Réduire l’objectif de la gouvernance d’entreprise à la satisfaction de l’intérêt des actionnaires ne se justifie pas juridiquement.
Conclusion
Économistes, financiers et juristes se penchent depuis longtemps sur la manière de gérer une entreprise. Force est de constater que l’approche dominante de la gouvernance d’entreprise repose actuellement sur des mythes.
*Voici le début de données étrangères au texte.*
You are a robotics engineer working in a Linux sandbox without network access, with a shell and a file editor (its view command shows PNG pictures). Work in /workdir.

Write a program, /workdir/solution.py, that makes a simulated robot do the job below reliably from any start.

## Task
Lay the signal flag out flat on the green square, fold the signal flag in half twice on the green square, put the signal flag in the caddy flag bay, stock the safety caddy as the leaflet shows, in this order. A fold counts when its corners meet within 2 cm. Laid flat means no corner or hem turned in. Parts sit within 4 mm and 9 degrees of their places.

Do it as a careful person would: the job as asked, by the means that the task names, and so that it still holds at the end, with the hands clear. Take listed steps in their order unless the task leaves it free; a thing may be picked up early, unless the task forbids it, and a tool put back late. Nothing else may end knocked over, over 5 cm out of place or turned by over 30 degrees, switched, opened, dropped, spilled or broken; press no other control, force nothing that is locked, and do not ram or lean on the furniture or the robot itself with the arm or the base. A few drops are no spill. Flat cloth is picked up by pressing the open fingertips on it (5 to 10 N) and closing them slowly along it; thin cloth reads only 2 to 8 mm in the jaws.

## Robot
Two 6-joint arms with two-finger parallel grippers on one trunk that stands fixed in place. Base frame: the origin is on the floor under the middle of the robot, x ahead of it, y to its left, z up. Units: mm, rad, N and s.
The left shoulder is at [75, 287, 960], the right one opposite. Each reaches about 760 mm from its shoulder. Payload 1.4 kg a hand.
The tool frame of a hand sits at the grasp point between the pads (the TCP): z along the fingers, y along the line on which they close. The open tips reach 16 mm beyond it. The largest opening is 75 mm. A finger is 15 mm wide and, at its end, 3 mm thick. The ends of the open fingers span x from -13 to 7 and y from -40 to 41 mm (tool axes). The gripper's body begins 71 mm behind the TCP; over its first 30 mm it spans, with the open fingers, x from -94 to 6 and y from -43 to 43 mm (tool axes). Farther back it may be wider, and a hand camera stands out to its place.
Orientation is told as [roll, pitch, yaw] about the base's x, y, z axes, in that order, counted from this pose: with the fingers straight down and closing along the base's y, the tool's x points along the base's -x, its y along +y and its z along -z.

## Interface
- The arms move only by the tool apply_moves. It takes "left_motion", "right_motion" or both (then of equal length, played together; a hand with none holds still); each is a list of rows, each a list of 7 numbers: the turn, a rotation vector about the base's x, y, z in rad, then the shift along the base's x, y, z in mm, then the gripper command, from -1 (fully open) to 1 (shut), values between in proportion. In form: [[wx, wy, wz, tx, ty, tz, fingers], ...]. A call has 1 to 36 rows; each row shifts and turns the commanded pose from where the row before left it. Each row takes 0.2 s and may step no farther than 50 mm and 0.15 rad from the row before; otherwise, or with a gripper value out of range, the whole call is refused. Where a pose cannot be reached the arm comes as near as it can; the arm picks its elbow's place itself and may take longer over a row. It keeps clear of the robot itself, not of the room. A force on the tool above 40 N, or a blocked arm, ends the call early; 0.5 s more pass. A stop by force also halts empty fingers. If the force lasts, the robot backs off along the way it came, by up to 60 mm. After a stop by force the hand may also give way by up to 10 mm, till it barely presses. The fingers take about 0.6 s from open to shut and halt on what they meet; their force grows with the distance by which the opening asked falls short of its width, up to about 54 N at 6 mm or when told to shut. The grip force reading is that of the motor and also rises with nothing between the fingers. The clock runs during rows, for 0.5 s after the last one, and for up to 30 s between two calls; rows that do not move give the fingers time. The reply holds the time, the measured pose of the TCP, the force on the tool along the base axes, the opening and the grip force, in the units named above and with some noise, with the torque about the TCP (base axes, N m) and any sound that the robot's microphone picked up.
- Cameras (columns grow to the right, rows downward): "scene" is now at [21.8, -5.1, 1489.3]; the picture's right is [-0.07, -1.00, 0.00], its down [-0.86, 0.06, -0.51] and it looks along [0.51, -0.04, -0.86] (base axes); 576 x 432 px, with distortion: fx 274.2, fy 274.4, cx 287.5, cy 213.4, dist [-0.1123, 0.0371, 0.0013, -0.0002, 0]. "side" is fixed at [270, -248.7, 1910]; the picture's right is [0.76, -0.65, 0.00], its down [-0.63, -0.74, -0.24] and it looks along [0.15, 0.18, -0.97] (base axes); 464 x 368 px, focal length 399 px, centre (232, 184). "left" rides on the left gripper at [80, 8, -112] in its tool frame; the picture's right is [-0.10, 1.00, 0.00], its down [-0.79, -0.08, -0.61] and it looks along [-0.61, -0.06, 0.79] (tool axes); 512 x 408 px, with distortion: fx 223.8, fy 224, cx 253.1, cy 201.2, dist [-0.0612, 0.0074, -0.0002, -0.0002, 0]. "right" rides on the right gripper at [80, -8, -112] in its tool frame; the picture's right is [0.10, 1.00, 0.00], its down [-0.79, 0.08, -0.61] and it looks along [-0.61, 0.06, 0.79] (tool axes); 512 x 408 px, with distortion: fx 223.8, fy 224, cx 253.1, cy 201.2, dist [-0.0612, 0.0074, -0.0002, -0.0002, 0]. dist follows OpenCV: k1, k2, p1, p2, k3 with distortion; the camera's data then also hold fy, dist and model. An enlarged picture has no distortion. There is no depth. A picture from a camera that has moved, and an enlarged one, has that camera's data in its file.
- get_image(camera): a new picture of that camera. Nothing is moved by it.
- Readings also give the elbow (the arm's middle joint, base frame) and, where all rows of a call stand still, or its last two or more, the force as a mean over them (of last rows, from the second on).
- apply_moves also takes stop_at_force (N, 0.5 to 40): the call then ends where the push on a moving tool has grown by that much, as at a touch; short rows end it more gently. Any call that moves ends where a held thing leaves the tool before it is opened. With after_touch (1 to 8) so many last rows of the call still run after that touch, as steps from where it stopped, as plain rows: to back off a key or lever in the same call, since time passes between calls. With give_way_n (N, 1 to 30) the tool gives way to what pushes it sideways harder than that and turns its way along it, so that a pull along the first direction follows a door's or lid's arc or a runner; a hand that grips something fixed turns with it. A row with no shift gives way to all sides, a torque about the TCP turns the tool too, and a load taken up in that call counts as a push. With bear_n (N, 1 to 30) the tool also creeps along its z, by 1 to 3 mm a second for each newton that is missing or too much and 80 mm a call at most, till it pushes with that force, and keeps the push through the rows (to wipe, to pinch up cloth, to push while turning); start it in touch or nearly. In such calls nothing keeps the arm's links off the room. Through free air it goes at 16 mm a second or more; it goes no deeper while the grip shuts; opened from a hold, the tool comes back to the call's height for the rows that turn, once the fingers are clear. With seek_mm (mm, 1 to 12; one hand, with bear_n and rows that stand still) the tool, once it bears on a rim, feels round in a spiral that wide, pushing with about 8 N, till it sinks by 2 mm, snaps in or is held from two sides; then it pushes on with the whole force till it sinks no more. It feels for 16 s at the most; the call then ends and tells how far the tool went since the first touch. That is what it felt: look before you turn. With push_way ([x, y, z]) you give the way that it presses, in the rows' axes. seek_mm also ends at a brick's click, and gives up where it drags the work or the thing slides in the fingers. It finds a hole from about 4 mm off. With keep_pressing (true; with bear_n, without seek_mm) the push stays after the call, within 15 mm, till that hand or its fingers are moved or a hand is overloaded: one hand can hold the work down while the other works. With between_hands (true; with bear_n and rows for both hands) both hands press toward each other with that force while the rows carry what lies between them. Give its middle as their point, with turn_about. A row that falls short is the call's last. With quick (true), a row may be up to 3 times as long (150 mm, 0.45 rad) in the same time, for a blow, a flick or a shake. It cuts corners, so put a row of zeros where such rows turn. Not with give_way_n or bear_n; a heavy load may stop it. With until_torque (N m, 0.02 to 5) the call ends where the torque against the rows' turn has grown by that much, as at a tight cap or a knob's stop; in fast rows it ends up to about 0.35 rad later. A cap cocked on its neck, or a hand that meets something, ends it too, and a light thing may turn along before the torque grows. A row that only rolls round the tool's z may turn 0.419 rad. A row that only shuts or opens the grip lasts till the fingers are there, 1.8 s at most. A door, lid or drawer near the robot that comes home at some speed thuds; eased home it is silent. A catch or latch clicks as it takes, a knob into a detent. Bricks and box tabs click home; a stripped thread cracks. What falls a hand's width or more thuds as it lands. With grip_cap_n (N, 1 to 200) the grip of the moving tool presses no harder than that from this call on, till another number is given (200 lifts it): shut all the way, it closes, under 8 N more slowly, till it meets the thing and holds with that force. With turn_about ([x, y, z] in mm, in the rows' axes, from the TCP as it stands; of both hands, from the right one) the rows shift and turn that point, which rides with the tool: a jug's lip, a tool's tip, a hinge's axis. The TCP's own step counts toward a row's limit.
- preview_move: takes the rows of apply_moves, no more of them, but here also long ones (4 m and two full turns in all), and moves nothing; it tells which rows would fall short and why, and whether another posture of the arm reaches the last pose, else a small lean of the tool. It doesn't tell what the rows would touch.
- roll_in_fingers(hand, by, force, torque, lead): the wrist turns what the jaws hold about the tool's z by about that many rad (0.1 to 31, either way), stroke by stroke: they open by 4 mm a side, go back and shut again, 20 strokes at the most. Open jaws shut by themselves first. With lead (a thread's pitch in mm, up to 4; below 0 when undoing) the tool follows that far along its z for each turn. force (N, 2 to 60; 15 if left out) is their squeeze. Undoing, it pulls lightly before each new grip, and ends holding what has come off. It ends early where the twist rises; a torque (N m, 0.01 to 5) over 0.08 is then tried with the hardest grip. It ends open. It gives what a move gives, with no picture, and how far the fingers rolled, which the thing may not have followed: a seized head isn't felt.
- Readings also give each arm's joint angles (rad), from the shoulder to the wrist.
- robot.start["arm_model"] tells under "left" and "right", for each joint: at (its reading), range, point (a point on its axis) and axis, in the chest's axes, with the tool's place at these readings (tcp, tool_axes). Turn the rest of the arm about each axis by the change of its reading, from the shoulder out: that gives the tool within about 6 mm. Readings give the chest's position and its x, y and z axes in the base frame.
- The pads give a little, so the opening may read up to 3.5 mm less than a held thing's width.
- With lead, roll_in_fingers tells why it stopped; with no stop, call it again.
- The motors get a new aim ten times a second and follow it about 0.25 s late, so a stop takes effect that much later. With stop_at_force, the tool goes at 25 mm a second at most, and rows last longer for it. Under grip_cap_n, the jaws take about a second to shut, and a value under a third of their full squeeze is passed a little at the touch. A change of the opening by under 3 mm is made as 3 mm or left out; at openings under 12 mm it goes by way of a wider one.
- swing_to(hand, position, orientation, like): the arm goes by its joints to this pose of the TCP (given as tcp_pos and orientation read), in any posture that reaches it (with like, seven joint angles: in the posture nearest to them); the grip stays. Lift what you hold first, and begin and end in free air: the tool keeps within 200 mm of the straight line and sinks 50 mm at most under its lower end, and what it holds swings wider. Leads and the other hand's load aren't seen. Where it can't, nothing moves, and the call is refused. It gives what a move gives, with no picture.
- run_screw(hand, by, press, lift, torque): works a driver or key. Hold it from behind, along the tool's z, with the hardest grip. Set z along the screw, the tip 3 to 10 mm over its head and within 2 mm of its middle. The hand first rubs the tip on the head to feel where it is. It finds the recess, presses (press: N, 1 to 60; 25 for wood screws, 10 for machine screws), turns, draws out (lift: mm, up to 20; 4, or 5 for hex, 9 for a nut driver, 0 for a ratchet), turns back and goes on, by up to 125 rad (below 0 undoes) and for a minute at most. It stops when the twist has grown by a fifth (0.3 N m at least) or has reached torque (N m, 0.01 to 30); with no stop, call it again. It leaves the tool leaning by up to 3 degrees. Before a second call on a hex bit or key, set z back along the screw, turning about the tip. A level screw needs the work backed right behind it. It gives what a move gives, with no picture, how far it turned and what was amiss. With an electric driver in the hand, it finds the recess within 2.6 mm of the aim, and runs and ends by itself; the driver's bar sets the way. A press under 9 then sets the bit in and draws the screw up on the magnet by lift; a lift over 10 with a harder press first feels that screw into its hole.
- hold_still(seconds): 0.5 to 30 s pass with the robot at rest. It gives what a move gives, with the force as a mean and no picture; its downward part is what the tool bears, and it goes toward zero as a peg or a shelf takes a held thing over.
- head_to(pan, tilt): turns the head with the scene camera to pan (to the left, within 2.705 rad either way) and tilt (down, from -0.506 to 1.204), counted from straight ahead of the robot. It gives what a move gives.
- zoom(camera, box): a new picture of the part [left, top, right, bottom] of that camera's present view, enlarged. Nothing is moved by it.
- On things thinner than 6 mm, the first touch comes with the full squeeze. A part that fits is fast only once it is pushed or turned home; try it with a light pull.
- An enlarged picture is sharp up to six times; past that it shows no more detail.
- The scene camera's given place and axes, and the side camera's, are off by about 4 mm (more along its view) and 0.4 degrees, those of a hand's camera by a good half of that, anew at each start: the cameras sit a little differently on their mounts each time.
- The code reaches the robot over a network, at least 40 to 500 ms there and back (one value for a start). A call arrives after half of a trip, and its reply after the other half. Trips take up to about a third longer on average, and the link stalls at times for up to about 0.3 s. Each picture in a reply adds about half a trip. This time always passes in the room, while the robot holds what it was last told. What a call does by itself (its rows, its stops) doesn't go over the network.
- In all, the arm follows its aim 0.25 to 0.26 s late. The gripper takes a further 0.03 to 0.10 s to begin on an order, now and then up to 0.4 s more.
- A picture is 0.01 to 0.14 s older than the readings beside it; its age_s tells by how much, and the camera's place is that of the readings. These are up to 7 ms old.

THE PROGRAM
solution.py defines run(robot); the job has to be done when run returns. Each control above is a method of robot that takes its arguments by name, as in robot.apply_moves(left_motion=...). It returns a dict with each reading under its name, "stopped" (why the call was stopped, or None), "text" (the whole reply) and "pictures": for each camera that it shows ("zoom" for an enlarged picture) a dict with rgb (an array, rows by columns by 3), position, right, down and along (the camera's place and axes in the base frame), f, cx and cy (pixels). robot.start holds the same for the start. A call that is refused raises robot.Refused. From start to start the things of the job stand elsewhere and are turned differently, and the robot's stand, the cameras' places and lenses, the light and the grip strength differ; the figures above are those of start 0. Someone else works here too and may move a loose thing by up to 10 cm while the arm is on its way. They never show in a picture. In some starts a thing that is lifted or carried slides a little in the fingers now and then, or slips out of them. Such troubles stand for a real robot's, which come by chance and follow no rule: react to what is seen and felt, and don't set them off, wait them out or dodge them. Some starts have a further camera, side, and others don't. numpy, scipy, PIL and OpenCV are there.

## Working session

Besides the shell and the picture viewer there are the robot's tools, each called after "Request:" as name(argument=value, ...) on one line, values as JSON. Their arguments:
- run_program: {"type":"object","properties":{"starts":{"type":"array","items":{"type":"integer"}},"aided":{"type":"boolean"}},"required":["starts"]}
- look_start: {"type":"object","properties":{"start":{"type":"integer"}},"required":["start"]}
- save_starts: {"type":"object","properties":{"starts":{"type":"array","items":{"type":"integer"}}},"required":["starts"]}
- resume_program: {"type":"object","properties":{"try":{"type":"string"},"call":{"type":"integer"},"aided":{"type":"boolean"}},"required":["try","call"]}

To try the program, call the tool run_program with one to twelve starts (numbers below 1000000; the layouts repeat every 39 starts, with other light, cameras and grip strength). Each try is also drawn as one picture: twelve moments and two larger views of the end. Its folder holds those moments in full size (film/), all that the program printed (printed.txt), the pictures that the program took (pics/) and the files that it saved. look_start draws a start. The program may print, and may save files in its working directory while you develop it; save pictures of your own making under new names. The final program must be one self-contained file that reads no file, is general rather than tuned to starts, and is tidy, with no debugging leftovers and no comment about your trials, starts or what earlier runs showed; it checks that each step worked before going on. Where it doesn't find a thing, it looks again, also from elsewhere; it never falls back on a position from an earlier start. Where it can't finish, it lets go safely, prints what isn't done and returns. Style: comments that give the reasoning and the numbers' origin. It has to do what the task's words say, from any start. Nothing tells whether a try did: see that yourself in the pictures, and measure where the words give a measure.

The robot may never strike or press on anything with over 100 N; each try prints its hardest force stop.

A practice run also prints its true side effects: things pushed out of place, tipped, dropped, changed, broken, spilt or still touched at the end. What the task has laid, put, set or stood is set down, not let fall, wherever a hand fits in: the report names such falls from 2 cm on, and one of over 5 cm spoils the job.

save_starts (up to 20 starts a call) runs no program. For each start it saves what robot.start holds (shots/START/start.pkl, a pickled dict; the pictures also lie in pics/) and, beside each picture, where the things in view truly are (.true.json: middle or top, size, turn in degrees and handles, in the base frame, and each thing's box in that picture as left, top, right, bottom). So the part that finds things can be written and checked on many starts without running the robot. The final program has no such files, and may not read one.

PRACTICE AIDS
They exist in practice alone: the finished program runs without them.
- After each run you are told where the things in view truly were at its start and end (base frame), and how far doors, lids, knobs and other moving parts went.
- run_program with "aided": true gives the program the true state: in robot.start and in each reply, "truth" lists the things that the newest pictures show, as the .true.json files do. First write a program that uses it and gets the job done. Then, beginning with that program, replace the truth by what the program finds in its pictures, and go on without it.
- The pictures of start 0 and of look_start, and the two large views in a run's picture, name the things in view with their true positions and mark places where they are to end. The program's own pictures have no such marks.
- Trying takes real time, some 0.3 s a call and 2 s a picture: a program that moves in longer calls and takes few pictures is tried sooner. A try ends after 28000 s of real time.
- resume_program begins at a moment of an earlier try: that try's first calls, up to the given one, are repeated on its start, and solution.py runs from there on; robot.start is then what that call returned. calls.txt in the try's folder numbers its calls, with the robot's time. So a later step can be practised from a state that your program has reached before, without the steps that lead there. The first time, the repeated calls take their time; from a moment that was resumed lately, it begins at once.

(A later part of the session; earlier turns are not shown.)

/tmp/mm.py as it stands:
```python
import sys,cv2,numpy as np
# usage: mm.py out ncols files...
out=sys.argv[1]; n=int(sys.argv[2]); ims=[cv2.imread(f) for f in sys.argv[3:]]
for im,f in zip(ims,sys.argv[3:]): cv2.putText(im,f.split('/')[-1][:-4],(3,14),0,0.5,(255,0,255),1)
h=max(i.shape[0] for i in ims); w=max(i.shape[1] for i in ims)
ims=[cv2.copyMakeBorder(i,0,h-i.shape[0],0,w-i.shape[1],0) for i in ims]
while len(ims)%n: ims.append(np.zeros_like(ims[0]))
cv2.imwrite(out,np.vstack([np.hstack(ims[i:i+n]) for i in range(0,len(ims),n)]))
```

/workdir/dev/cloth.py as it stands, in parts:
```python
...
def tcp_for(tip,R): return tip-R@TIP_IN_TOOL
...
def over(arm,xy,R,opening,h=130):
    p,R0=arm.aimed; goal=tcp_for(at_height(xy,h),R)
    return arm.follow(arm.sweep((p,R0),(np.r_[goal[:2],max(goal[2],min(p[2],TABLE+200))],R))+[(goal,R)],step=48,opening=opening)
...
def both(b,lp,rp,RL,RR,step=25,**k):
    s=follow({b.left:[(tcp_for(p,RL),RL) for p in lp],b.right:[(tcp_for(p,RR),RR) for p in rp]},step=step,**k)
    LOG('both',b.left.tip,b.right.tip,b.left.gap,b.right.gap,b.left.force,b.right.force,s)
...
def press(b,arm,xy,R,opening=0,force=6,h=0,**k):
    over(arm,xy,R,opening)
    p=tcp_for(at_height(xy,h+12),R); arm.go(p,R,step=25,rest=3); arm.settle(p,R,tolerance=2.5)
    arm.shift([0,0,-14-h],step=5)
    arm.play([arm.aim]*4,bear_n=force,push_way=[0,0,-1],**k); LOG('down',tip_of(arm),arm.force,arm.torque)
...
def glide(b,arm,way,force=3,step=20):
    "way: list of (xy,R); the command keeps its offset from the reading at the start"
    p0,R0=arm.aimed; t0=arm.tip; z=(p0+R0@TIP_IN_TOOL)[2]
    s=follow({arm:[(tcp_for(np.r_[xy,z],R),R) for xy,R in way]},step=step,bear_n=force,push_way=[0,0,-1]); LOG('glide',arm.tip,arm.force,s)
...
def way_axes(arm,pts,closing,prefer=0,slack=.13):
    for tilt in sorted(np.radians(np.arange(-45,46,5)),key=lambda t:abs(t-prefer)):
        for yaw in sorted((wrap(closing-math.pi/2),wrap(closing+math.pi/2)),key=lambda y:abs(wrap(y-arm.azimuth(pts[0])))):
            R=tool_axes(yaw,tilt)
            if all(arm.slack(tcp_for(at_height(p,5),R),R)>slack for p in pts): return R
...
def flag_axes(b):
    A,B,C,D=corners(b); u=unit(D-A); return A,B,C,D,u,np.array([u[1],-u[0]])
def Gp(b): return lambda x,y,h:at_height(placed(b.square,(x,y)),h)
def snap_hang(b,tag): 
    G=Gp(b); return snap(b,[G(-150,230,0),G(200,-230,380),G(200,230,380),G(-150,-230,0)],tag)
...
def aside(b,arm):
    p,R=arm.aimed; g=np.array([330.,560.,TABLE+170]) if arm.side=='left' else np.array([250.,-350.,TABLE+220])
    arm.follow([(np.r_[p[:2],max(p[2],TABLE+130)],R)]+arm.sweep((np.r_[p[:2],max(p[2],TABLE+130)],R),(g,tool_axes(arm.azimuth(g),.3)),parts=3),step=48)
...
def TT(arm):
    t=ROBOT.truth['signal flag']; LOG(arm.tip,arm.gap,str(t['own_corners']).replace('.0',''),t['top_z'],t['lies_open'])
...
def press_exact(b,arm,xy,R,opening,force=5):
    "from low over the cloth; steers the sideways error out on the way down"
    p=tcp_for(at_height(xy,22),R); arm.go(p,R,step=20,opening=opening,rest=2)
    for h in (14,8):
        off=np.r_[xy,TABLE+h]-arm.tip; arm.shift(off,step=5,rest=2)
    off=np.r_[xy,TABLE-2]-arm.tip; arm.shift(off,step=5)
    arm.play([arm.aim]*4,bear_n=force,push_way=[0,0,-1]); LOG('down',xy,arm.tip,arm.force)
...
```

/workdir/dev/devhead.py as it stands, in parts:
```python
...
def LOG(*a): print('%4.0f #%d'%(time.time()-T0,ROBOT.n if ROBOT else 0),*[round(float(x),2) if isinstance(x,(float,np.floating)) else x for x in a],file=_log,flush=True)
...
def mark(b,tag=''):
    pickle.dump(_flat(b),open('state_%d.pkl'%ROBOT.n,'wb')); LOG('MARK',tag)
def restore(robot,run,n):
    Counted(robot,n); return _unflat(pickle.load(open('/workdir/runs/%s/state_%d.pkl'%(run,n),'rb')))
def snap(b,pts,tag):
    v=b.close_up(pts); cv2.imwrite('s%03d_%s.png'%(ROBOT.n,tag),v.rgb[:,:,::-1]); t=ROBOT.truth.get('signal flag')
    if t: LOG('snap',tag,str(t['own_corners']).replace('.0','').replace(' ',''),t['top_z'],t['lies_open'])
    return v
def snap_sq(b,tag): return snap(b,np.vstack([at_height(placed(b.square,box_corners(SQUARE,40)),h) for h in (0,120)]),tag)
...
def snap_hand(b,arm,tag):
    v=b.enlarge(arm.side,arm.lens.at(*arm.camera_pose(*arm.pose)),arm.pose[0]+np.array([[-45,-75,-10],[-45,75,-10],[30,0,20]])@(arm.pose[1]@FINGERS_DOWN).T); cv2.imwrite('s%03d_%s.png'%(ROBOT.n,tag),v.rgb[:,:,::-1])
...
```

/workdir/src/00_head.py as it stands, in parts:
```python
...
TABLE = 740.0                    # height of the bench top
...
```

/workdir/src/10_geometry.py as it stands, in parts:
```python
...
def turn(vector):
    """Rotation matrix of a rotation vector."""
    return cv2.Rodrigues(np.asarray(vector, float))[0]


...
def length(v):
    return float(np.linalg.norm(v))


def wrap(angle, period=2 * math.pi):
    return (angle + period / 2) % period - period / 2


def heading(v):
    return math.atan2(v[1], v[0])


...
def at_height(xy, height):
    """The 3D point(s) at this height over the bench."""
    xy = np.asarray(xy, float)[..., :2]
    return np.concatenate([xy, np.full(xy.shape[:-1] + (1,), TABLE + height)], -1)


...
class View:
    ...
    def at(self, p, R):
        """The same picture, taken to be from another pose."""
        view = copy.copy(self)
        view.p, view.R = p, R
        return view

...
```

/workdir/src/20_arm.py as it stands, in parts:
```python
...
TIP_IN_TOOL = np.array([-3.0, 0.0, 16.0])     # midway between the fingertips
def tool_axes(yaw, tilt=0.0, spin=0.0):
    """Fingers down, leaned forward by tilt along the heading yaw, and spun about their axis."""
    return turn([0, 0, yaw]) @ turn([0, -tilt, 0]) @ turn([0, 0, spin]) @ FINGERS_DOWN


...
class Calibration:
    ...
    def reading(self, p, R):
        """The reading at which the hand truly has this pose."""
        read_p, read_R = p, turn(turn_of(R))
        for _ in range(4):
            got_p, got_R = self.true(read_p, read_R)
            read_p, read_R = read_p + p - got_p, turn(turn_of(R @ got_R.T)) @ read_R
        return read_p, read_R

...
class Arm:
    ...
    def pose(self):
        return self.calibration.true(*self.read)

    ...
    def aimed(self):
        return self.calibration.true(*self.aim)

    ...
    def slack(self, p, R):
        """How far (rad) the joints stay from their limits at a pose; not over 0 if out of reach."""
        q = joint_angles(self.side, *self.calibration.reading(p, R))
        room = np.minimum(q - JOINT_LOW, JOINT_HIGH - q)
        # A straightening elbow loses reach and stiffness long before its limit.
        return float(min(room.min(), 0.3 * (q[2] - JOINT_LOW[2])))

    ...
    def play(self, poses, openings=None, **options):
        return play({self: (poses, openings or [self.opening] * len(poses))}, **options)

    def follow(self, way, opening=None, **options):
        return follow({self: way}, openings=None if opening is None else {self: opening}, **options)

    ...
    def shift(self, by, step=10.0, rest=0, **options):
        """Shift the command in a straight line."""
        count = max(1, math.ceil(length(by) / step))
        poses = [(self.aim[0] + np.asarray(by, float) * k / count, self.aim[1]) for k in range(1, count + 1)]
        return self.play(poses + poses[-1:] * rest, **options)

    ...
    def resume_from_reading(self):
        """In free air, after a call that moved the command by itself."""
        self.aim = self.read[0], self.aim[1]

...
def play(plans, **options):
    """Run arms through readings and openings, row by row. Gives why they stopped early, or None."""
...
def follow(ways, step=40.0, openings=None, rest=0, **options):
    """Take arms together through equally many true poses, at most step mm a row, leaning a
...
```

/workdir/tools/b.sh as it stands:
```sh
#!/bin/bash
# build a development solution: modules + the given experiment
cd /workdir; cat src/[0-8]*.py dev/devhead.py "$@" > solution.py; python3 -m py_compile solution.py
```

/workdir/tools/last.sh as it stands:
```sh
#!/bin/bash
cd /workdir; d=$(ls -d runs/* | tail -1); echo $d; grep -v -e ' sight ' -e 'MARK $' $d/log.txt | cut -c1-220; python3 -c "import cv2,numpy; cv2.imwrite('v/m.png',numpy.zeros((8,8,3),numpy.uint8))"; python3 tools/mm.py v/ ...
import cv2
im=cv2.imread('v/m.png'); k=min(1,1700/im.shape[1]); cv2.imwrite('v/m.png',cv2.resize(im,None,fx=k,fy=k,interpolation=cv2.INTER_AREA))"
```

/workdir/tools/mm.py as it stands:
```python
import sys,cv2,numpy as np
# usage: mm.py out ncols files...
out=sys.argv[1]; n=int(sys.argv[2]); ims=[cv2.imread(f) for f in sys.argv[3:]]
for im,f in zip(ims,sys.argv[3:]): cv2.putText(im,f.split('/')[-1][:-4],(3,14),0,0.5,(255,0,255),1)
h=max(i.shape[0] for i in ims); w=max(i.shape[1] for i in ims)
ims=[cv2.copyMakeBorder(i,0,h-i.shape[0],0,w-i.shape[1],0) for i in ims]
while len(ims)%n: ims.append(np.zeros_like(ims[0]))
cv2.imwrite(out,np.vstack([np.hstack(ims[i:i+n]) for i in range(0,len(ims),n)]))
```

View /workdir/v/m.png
Le droit permet de déconstruire ces mythes:
1. La société par actions n’est pas qu’un contrat.
2. Les actionnaires ne sont pas les propriétaires de cette société.
3. Les actionnaires ne sont pas seuls et uniques créanciers résiduels.
4. Les actionnaires ne s’investissent pas tous activement et positivement dans la gouvernance.
5. La gouvernance d’entreprise doit mettre en balance l’intérêt de l’entreprise et de ses parties prenantes (dont les actionnaires).
Ainsi, les théories de la gouvernance d’entreprise ne doivent pas être réduites au profit de la seule protection des actionnaires9 dont la satisfaction se mesurerait uniquement à la valeur boursière. J’espère l’avoir démontré, d’autant plus qu’il y a un enjeu qui ne doit pas être oublié: la prise en compte de l’intérêt social par les entreprises par l’intermédiaire d’une gouvernance pour le bien de tous.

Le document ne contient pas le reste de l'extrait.